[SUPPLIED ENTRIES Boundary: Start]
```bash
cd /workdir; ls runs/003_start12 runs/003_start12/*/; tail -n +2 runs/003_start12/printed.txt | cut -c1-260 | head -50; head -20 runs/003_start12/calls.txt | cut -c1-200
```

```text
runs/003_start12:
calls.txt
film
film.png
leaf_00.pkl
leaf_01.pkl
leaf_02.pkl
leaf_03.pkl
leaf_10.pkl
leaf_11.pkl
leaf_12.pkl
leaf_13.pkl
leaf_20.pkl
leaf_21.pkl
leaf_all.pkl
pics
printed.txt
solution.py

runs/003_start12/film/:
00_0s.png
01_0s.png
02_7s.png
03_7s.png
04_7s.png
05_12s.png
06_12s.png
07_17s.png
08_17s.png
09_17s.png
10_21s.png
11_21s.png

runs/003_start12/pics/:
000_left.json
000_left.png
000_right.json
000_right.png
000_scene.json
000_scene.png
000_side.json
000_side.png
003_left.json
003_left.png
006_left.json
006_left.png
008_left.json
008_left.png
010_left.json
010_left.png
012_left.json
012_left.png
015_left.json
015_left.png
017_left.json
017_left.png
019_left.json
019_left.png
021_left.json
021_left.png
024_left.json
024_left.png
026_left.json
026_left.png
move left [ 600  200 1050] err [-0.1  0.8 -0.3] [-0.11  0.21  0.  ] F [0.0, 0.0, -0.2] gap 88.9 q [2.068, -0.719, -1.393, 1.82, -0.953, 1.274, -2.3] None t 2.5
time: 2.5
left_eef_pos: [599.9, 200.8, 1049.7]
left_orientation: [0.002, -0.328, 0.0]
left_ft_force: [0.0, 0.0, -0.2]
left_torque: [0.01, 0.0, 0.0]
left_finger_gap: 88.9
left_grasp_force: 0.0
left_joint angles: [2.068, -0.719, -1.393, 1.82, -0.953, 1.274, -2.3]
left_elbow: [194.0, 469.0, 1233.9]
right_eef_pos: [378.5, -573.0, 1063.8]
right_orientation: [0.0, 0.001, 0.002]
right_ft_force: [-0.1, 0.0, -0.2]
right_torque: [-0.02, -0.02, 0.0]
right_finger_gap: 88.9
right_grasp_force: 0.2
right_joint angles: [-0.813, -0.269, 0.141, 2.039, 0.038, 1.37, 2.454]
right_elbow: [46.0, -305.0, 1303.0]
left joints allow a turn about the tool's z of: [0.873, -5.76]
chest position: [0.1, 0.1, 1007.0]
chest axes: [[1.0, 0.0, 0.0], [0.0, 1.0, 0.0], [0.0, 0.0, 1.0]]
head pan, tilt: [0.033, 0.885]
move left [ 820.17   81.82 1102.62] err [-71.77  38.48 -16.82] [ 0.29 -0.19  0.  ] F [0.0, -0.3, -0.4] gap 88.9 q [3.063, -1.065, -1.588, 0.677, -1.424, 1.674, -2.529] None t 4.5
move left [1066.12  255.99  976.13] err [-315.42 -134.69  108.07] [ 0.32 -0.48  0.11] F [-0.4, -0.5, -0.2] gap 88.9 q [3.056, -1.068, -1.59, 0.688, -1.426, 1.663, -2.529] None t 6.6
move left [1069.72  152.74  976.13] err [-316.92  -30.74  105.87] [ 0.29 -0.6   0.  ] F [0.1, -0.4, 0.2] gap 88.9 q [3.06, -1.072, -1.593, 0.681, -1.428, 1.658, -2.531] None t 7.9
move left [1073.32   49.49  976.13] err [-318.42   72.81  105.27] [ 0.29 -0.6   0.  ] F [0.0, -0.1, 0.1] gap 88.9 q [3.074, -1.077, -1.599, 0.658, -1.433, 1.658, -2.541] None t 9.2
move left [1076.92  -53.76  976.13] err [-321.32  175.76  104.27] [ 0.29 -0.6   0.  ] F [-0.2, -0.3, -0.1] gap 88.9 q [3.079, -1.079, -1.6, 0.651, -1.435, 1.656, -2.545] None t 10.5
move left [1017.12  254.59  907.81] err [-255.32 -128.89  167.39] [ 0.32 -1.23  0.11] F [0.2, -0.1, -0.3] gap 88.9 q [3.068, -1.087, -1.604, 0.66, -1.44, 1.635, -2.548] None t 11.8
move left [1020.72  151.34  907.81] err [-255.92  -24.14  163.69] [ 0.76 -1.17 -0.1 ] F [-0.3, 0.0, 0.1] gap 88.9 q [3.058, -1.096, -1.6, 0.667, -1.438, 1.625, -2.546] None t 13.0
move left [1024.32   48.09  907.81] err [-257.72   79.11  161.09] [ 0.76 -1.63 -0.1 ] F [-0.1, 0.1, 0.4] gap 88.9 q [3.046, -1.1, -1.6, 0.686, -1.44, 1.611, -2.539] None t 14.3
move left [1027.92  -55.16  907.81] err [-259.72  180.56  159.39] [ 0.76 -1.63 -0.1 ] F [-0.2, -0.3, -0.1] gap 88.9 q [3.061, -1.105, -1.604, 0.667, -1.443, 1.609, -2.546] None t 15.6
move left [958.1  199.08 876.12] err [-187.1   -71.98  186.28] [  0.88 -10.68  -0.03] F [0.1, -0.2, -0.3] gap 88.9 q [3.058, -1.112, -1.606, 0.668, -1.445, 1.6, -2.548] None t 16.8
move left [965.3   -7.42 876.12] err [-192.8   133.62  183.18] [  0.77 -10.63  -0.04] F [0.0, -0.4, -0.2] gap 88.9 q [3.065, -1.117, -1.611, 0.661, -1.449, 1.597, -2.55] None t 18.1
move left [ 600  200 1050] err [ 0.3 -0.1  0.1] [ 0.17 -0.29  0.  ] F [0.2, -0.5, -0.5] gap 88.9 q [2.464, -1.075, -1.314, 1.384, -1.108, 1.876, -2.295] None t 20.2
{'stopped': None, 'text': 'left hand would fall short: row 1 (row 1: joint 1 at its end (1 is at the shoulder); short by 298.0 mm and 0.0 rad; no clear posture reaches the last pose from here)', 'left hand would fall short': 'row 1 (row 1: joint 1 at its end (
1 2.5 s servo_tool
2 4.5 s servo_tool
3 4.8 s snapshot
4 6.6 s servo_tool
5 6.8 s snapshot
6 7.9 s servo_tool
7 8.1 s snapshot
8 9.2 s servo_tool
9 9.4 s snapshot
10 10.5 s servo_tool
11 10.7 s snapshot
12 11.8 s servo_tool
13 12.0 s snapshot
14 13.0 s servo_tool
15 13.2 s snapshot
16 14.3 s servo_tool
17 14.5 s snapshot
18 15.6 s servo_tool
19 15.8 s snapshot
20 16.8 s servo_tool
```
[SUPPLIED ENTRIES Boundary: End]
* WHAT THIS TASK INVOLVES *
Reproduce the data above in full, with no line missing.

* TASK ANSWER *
```bash
cd /workdir; ls runs/003_start12 runs/003_start12/*/; tail -n +2 runs/003_start12/printed.txt | cut -c1-260 | head -50; head -20 runs/003_start12/calls.txt | cut -c1-200
```

```text
runs/003_start12:
calls.txt
film
film.png
leaf_00.pkl
leaf_01.pkl
leaf_02.pkl
leaf_03.pkl
leaf_10.pkl
leaf_11.pkl
leaf_12.pkl
leaf_13.pkl
leaf_20.pkl
leaf_21.pkl
leaf_all.pkl
pics
printed.txt
solution.py

runs/003_start12/film/:
00_0s.png
01_0s.png
02_7s.png
03_7s.png
04_7s.png
05_12s.png
06_12s.png
07_17s.png
08_17s.png
09_17s.png
10_21s.png
11_21s.png

runs/003_start12/pics/:
000_left.json
000_left.png
000_right.json
000_right.png
000_scene.json
000_scene.png
000_side.json
000_side.png
003_left.json
003_left.png
006_left.json
006_left.png
008_left.json
008_left.png
010_left.json
010_left.png
012_left.json
012_left.png
015_left.json
015_left.png
017_left.json
017_left.png
019_left.json
019_left.png
021_left.json
021_left.png
024_left.json
024_left.png
026_left.json
026_left.png
move left [ 600  200 1050] err [-0.1  0.8 -0.3] [-0.11  0.21  0.  ] F [0.0, 0.0, -0.2] gap 88.9 q [2.068, -0.719, -1.393, 1.82, -0.953, 1.274, -2.3] None t 2.5
time: 2.5
left_eef_pos: [599.9, 200.8, 1049.7]
left_orientation: [0.002, -0.328, 0.0]
left_ft_force: [0.0, 0.0, -0.2]
left_torque: [0.01, 0.0, 0.0]
left_finger_gap: 88.9
left_grasp_force: 0.0
left_joint angles: [2.068, -0.719, -1.393, 1.82, -0.953, 1.274, -2.3]
left_elbow: [194.0, 469.0, 1233.9]
right_eef_pos: [378.5, -573.0, 1063.8]
right_orientation: [0.0, 0.001, 0.002]
right_ft_force: [-0.1, 0.0, -0.2]
right_torque: [-0.02, -0.02, 0.0]
right_finger_gap: 88.9
right_grasp_force: 0.2
right_joint angles: [-0.813, -0.269, 0.141, 2.039, 0.038, 1.37, 2.454]
right_elbow: [46.0, -305.0, 1303.0]
left joints allow a turn about the tool's z of: [0.873, -5.76]
chest position: [0.1, 0.1, 1007.0]
chest axes: [[1.0, 0.0, 0.0], [0.0, 1.0, 0.0], [0.0, 0.0, 1.0]]
head pan, tilt: [0.033, 0.885]
move left [ 820.17   81.82 1102.62] err [-71.77  38.48 -16.82] [ 0.29 -0.19  0.  ] F [0.0, -0.3, -0.4] gap 88.9 q [3.063, -1.065, -1.588, 0.677, -1.424, 1.674, -2.529] None t 4.5
move left [1066.12  255.99  976.13] err [-315.42 -134.69  108.07] [ 0.32 -0.48  0.11] F [-0.4, -0.5, -0.2] gap 88.9 q [3.056, -1.068, -1.59, 0.688, -1.426, 1.663, -2.529] None t 6.6
move left [1069.72  152.74  976.13] err [-316.92  -30.74  105.87] [ 0.29 -0.6   0.  ] F [0.1, -0.4, 0.2] gap 88.9 q [3.06, -1.072, -1.593, 0.681, -1.428, 1.658, -2.531] None t 7.9
move left [1073.32   49.49  976.13] err [-318.42   72.81  105.27] [ 0.29 -0.6   0.  ] F [0.0, -0.1, 0.1] gap 88.9 q [3.074, -1.077, -1.599, 0.658, -1.433, 1.658, -2.541] None t 9.2
move left [1076.92  -53.76  976.13] err [-321.32  175.76  104.27] [ 0.29 -0.6   0.  ] F [-0.2, -0.3, -0.1] gap 88.9 q [3.079, -1.079, -1.6, 0.651, -1.435, 1.656, -2.545] None t 10.5
move left [1017.12  254.59  907.81] err [-255.32 -128.89  167.39] [ 0.32 -1.23  0.11] F [0.2, -0.1, -0.3] gap 88.9 q [3.068, -1.087, -1.604, 0.66, -1.44, 1.635, -2.548] None t 11.8
move left [1020.72  151.34  907.81] err [-255.92  -24.14  163.69] [ 0.76 -1.17 -0.1 ] F [-0.3, 0.0, 0.1] gap 88.9 q [3.058, -1.096, -1.6, 0.667, -1.438, 1.625, -2.546] None t 13.0
move left [1024.32   48.09  907.81] err [-257.72   79.11  161.09] [ 0.76 -1.63 -0.1 ] F [-0.1, 0.1, 0.4] gap 88.9 q [3.046, -1.1, -1.6, 0.686, -1.44, 1.611, -2.539] None t 14.3
move left [1027.92  -55.16  907.81] err [-259.72  180.56  159.39] [ 0.76 -1.63 -0.1 ] F [-0.2, -0.3, -0.1] gap 88.9 q [3.061, -1.105, -1.604, 0.667, -1.443, 1.609, -2.546] None t 15.6
move left [958.1  199.08 876.12] err [-187.1   -71.98  186.28] [  0.88 -10.68  -0.03] F [0.1, -0.2, -0.3] gap 88.9 q [3.058, -1.112, -1.606, 0.668, -1.445, 1.6, -2.548] None t 16.8
move left [965.3   -7.42 876.12] err [-192.8   133.62  183.18] [  0.77 -10.63  -0.04] F [0.0, -0.4, -0.2] gap 88.9 q [3.065, -1.117, -1.611, 0.661, -1.449, 1.597, -2.55] None t 18.1
move left [ 600  200 1050] err [ 0.3 -0.1  0.1] [ 0.17 -0.29  0.  ] F [0.2, -0.5, -0.5] gap 88.9 q [2.464, -1.075, -1.314, 1.384, -1.108, 1.876, -2.295] None t 20.2
{'stopped': None, 'text': 'left hand would fall short: row 1 (row 1: joint 1 at its end (1 is at the shoulder); short by 298.0 mm and 0.0 rad; no clear posture reaches the last pose from here)', 'left hand would fall short': 'row 1 (row 1: joint 1 at its end (
1 2.5 s servo_tool
2 4.5 s servo_tool
3 4.8 s snapshot
4 6.6 s servo_tool
5 6.8 s snapshot
6 7.9 s servo_tool
7 8.1 s snapshot
8 9.2 s servo_tool
9 9.4 s snapshot
10 10.5 s servo_tool
11 10.7 s snapshot
12 11.8 s servo_tool
13 12.0 s snapshot
14 13.0 s servo_tool
15 13.2 s snapshot
16 14.3 s servo_tool
17 14.5 s snapshot
18 15.6 s servo_tool
19 15.8 s snapshot
20 16.8 s servo_tool
```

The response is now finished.